Dies führt gemäss Art. 63b Abs. 2 StGB an sich zur Vollziehung der
aufgeschobenen Freiheitsstrafe. An Stelle des Strafvollzugs kann das Gericht
aber eine stationäre Massnahme nach Art. 59-61 StGB anordnen, wenn zu erwarten
ist, dadurch lasse sich die Gefahr weiterer, mit dem Zustand des Täterin im
Zusammenhang stehender Verbrechen oder Vergehen begegnen. Die ist vorliegend –
wie oben aufgezeigt – der Fall, so dass auch der vollziehbar erklärte Teil der
am 26. Mai 2014 ausgesprochenen Freiheitsstrafe zugunsten der stationären
Massnahme aufzuschieben ist.
Bei diesem
Ausgang des Verfahrens ist der erstinstanzliche Kostenentscheid zu bestätigen
(Art. 426 Abs. 1 StPO) und sind der Berufungsklägerin auch die Kosten des
Berufungsverfahren unter Einschluss einer Urteilsgebühr von CHF 1‘000.–
aufzuerlegen (Art. 428 Abs. 1 StPO).
Die amtliche
Verteidigerin der Berufungsklägerin ist für das Berufungsverfahren aus der
Gerichtskasse zu entschädigen, wobei auf ihre Honorarnote vom 8. November 2018
abgestellt werden kann und zusätzlich für die Hauptverhandlung ein Aufwand von
4 Stunden zu CHF 200.– zu entschädigen ist. Es sind der Verteidigerin somit ein
Honorar von CHF 4‘316.65 und ein Auslagenersatz von CHF 80.30, zuzüglich
7,7 % Mehrwertsteuer von insgesamt CHF 338.55 aus der Gerichtskasse
zuzusprechen.
Gemäss Art. 135
Abs. 4 StPO hat die Berufungsklägerin dem Gericht die der Verteidigung bezahlte
Entschädigung zurückzuerstatten, sobald es ihre wirtschaftlichen Verhältnisse
erlauben.
Demgemäss
erkennt das Appellationsgericht (Dreiergericht):
://: Es wird festgestellt, dass folgende Punkte des Urteils des
Strafdreiergerichts vom 6. Februar 2018 mangels Anfechtung in Rechtskraft
erwachsen sind:
A____ wird der versuchten schweren
Körperverletzung schuldig erklärt und verurteilt zu 2½ Jahren Freiheitsstrafe,
unter Einrechnung der Untersuchungs- und Sicherheitshaft seit dem 22. August
2017,
in Anwendung von Art. 122 in Verbindung mit 22 Abs.
1, 19 Abs. 2 und 51 des Strafgesetzbuches.

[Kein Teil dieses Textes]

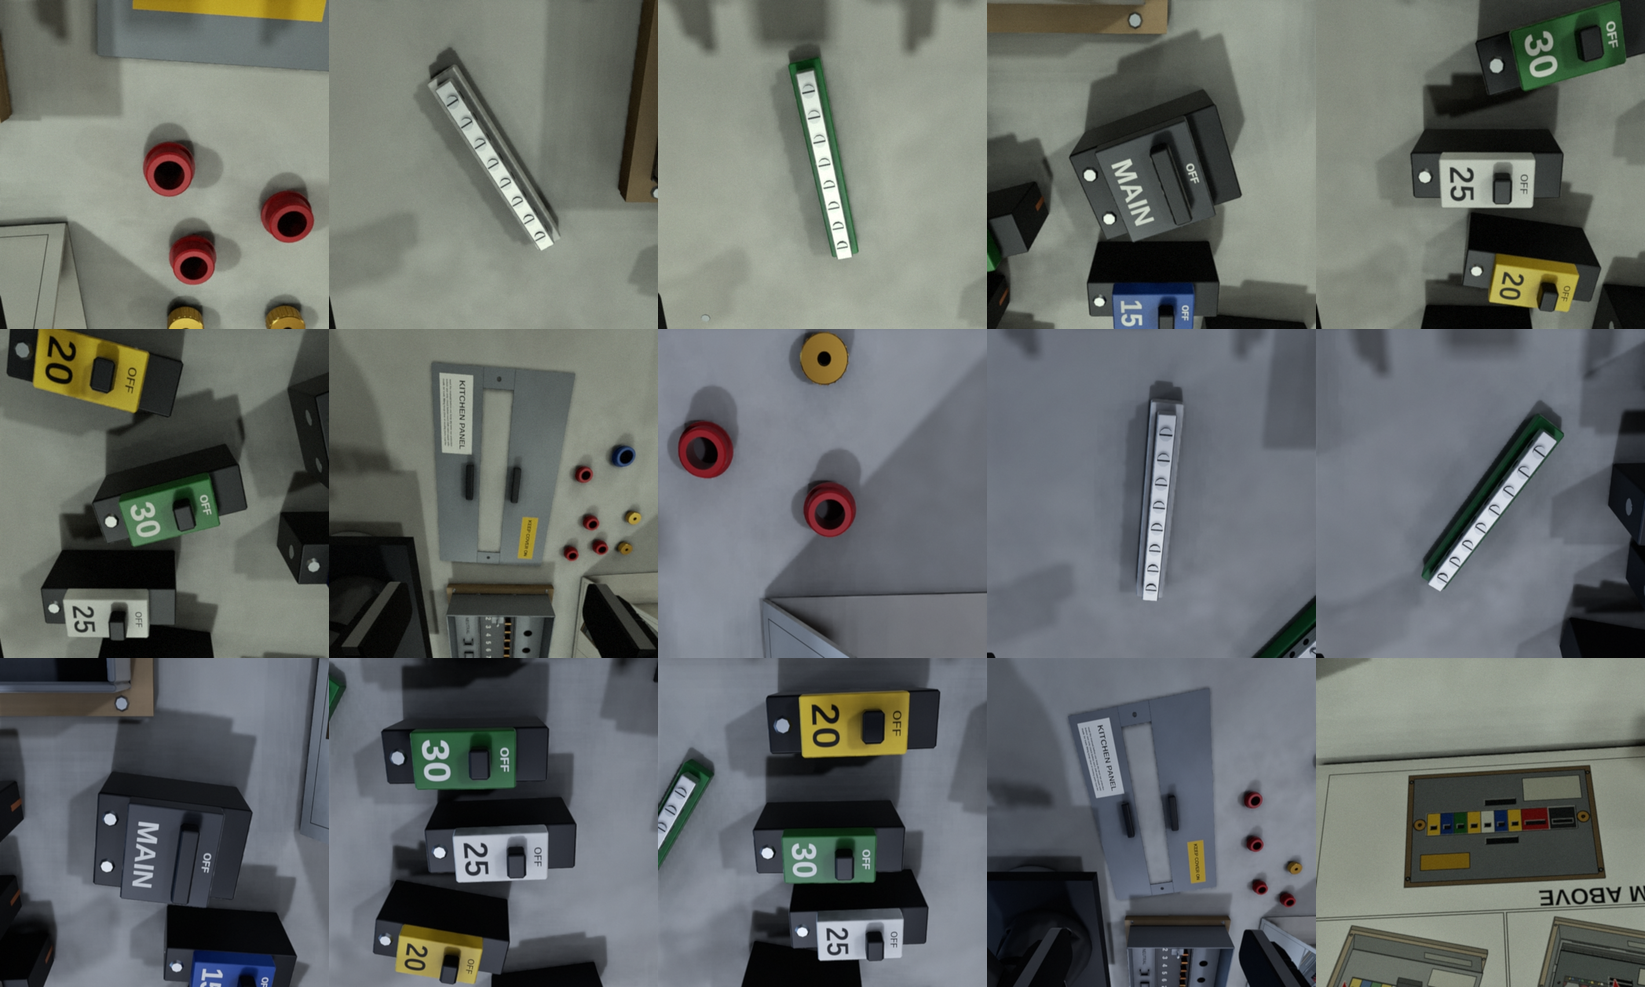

Der Vollzug der ausgesprochenen Freiheitsstrafe wird aufgeschoben und
eine stationäre psychiatrische Behandlung angeordnet,
in Anwendung von Art. 57 Abs. 2 und 59 Abs. 1 des Strafgesetzbuches.
Die mit Urteil des Strafgerichts Basel-Stadt vom 26. Mai 2014 gegen A____
angeordnete ambulante psychiatrische Behandlung wird aufgehoben. Der Vollzug
des unbedingten Teils von 18 Monaten (unter Einrechnung der Untersuchungshaft
von 18 Tagen) der mit Urteil des Strafgerichts Basel-Stadt vom 26. Mai 2014
ausgesprochenen Freiheitsstrafe von insgesamt 3 Jahren wird zugunsten der
heute angeordneten stationären Massnahme aufgeschoben,
in Anwendung von Art. 59, 63a Abs. 3 und 63b Abs. 5 des
Strafgesetzbuches.
A____ trägt die Kosten von CHF 7‘321.60 und eine Urteilsgebühr von CHF 3‘500.–
für das erstinstanzliche Verfahren sowie die Kosten des
zweitinstanzlichen Verfahrens mit Einschluss einer Urteilsgebühr von CHF 1‘000.–
(inkl. Kanzleiauslagen, zuzüglich allfällige übrige Auslagen).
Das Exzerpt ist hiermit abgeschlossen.